Determination of malaria incidence
Community health workers (CHWs) patients’ registers were used for monthly data collection of malaria cases from the contingent villages to the study area. Fifteen villages in proximity to the marshlands of the study area, aggregated into twelve nearby the intervention and three in the control area respectively.
Statistical Analysis
Data were recorded in Excel and transferred into statistical software, version R 4.0.2 for statistical analysis. In preliminary, descriptive analysis was performed to generate tables and curves. The intervention and control groups were constructed to visualize differences in the responses between the two groups. We used mean, median, and standard errors (SE) to present continuous variables and frequencies for categorical variables.

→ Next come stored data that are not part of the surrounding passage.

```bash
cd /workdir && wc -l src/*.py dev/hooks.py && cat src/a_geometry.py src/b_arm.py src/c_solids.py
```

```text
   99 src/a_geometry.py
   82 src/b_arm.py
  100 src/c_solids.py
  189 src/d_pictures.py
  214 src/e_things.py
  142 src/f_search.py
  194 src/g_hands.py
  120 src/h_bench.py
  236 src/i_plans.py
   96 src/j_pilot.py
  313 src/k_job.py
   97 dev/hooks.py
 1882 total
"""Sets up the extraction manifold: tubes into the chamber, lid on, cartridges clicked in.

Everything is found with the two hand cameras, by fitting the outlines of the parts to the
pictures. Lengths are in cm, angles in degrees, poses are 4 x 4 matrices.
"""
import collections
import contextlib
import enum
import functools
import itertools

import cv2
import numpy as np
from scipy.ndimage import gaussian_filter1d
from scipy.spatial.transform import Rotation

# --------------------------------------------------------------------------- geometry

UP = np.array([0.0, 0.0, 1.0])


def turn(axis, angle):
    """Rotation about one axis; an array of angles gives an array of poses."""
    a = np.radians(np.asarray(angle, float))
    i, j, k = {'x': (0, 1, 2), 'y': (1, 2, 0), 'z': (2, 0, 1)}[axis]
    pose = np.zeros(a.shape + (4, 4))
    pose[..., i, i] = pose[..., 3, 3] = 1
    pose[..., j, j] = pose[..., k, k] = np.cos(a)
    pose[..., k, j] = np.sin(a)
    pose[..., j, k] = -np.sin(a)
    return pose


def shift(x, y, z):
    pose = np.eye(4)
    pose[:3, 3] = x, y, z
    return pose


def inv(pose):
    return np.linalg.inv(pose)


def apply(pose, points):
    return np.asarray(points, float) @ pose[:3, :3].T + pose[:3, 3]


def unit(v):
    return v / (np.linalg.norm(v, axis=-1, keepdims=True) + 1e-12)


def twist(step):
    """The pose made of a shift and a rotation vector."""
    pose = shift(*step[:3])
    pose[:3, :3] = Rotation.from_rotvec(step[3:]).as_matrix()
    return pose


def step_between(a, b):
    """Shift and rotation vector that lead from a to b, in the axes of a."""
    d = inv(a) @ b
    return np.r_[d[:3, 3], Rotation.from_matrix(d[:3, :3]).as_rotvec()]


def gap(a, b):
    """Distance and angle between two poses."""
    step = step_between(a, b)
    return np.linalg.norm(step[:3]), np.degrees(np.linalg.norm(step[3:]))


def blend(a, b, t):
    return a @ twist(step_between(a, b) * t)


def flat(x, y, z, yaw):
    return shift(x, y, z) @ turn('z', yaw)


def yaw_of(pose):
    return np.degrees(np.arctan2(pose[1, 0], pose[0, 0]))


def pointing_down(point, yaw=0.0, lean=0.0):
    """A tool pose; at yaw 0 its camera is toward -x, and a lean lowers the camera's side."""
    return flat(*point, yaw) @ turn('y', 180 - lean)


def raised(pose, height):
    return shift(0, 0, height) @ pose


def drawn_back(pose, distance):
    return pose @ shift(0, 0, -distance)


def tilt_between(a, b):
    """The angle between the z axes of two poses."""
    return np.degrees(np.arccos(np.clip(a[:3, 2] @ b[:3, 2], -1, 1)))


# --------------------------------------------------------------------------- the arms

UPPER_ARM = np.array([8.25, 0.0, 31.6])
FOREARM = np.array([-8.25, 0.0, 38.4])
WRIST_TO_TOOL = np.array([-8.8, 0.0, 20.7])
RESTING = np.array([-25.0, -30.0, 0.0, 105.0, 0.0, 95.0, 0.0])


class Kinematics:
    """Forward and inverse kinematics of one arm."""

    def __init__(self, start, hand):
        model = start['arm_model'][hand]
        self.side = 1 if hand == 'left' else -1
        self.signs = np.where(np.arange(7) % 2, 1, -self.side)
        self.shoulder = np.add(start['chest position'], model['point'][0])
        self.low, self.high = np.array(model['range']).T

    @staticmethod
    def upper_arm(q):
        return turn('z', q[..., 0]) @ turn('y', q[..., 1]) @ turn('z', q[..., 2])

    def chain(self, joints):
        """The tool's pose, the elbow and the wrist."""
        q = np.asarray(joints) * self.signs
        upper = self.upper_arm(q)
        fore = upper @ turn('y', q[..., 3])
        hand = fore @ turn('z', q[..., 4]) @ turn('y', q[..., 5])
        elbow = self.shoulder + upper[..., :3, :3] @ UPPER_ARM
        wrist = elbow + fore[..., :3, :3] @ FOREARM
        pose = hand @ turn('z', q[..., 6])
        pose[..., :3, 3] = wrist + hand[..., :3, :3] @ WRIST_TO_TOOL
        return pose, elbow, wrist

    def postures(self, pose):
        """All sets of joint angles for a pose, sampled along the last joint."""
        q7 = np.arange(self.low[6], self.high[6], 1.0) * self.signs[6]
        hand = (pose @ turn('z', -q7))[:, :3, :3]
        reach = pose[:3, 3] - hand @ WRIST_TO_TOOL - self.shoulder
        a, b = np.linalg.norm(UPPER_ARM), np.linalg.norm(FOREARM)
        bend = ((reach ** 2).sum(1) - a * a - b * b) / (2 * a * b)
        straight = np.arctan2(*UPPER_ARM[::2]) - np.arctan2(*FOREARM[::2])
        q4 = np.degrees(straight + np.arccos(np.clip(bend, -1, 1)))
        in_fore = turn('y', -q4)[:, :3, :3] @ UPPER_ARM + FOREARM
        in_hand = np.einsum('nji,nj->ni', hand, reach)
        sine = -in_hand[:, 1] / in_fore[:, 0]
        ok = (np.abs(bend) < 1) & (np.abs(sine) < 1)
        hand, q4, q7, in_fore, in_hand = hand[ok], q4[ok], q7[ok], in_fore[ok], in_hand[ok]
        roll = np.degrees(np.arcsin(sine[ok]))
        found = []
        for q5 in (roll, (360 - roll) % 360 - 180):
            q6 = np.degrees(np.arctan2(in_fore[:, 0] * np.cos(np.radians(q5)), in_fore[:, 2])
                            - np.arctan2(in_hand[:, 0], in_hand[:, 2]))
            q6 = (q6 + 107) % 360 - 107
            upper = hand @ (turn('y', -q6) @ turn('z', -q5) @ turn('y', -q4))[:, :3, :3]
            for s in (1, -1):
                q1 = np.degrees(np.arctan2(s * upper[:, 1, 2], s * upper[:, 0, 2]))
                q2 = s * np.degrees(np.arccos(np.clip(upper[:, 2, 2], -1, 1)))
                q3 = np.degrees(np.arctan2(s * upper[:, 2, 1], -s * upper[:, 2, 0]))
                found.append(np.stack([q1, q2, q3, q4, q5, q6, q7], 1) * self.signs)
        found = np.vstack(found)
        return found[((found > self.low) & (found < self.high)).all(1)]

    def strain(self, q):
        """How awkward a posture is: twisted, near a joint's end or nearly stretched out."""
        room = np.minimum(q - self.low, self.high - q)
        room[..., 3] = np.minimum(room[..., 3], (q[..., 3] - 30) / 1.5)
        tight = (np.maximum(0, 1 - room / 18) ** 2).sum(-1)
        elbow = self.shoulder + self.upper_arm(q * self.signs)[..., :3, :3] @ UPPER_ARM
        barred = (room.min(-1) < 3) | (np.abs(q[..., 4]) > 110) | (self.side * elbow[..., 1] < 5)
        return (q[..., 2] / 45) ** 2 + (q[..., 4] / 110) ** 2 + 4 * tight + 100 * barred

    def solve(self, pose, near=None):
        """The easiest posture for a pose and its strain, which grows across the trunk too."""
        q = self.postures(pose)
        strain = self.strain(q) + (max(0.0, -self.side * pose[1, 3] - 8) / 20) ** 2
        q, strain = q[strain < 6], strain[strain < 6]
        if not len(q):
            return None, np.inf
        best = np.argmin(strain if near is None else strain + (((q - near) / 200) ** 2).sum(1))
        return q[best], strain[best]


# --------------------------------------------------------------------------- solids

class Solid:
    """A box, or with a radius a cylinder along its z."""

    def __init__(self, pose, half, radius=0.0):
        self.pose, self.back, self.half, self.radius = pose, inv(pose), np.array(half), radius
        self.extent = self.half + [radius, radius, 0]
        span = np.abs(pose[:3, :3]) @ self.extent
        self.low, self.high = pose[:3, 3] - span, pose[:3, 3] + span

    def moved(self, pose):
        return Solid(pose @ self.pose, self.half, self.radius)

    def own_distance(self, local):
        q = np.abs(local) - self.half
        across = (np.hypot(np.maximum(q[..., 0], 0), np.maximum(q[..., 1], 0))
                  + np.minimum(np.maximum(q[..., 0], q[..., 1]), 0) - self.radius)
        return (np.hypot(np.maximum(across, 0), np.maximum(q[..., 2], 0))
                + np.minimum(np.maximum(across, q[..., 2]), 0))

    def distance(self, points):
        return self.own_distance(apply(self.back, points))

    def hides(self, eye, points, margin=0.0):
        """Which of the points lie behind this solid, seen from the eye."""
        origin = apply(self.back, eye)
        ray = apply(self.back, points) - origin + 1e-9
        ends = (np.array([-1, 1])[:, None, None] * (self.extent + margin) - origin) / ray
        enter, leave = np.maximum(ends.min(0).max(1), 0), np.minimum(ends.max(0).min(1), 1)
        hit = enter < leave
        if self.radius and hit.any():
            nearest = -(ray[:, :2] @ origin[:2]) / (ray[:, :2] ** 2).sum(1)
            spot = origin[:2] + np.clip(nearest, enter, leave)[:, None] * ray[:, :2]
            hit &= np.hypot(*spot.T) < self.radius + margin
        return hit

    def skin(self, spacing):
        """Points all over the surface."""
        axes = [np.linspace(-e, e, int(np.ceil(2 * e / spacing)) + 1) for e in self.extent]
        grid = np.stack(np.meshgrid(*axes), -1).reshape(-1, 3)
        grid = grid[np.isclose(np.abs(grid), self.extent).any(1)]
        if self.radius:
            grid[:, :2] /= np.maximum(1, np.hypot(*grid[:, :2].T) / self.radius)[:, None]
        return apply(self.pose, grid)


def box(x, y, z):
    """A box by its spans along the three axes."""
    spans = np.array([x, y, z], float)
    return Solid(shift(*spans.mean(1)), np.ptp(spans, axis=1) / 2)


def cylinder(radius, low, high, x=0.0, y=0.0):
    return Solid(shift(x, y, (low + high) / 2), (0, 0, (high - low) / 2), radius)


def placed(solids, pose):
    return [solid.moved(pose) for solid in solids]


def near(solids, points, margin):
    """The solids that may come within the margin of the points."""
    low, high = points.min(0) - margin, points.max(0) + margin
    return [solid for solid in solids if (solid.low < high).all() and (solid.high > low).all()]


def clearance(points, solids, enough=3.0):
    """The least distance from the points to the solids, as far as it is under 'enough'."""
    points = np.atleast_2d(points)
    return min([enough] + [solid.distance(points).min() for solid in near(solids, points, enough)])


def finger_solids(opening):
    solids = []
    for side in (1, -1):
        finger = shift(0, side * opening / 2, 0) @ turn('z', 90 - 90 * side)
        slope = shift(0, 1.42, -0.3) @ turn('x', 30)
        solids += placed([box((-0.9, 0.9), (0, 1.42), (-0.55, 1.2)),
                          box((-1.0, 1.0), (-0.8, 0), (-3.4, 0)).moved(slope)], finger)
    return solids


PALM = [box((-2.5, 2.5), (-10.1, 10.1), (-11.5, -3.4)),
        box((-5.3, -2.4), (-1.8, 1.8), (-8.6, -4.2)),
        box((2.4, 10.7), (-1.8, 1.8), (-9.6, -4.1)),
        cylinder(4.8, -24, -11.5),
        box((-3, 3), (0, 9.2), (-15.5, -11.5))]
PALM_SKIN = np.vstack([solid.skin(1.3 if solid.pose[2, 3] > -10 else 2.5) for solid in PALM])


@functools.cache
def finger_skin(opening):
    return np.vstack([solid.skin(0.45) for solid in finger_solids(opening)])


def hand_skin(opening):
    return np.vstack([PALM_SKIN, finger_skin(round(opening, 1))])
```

We performed a balance check using the T-test to compare means of treatment and control groups for independent variables at baseline (Round 0). Further, the difference analysis was calculated using regression analysis, adjusted with time, to evaluate the effect of larviciding on breeding habitats with anopheles and culicines mosquito larvae and pupae as well as the adult mosquitodensities. The evaluation of differences on malaria incidences between intervention and control sites, a non-parametric test was used, Mann Whitney test.
Ethical consideration
The study was presented to Rwanda Biomedical Centre, Division of Research, Innovation and Data Sciences for review and clearance and received approval Ref: No 225/RBC/2020. The importation and usage of Bti was authorized by the Ministry of Health, Department of Food and Drug Authority. Before application of Bti and larval monitoring, verbal consent was obtained from local leaders, the head of the rice farmer cooperative, owners of houses used for adult collections and the entomology technicians involved in entomology monitoring.